Прижавшись лбом к стене, Вовка захныкал, и на этот раз, кажется, без дураков. Всё, видно, пропало. И зачем он только старался все эти недели: «проявлял активность», готовился к встрече с морем, сегодня вот бегал к Вовке Горелову…
Кузьма Семёнович тяжело вздохнул — будь неладен тот час, когда он пообещал сыну эту злосчастную путёвку, — и направился к двери.
Но Серафима Ивановна задержала его:
— Слушай, отец… А может, ничего и подправлять не надо? Пусть наш Вовочка едет как Вовка Горелов.
— Чего-чего? — не понял Кузьма Семёнович.
Серафима Ивановна принялась объяснять ему как маленькому. Их сын берёт путёвку Вовки Горелова и завтра же выезжает в лагерь.

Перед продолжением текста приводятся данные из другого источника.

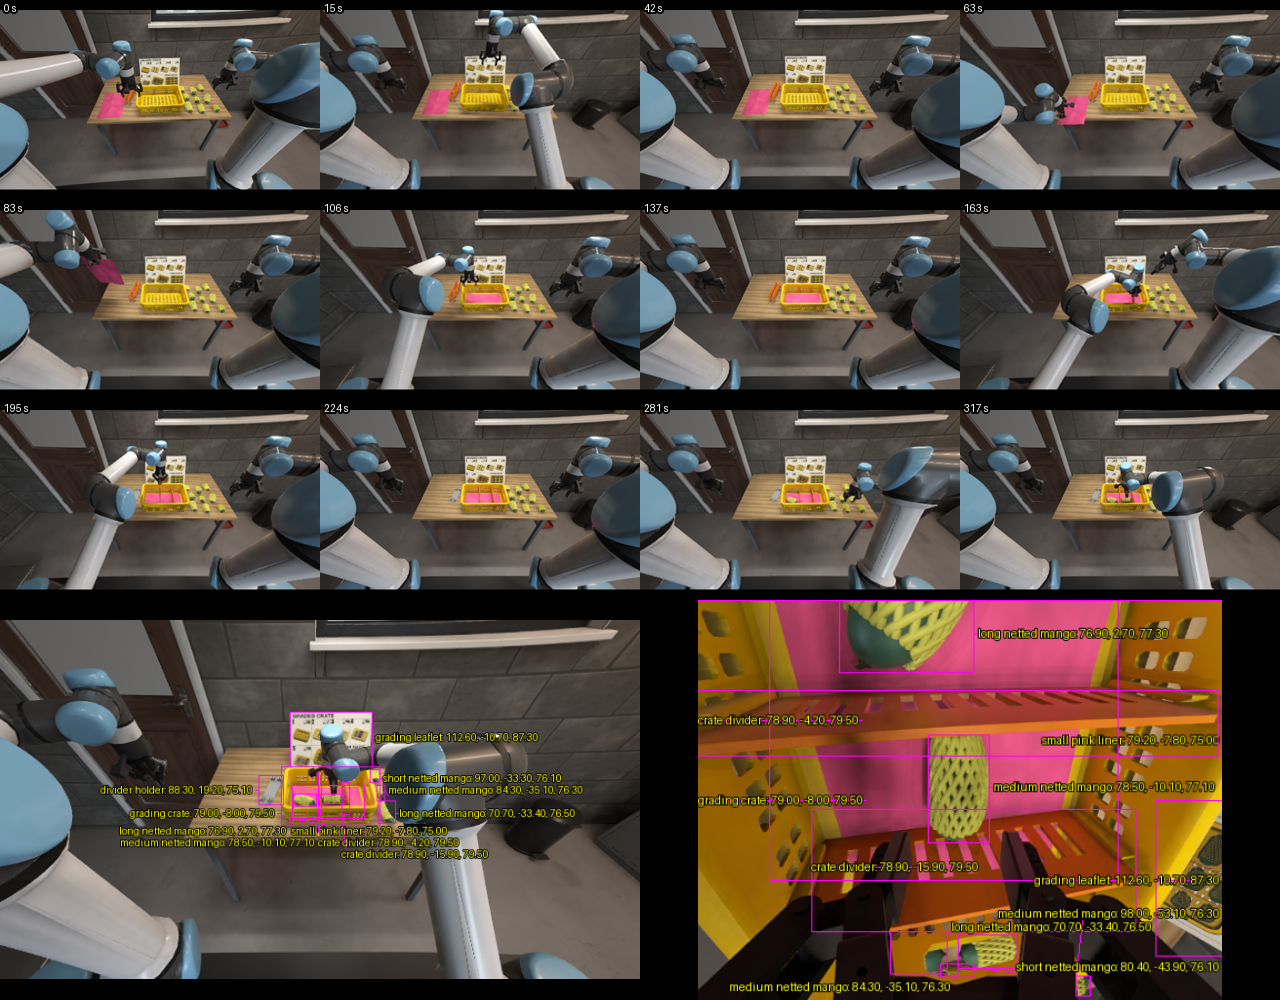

Так будет спокойнее. Вовка ещё несовершеннолетний, паспорта не имеет, и никому в голову не придёт, что он живёт под чужой фамилией. А для верности отец напишет сыну справку, что тот действительно Владимир Александрович Горелов, и заверит школьной печатью.
— Вовочка, ты можешь один месяц называться Гореловым? — обратилась она к сыну.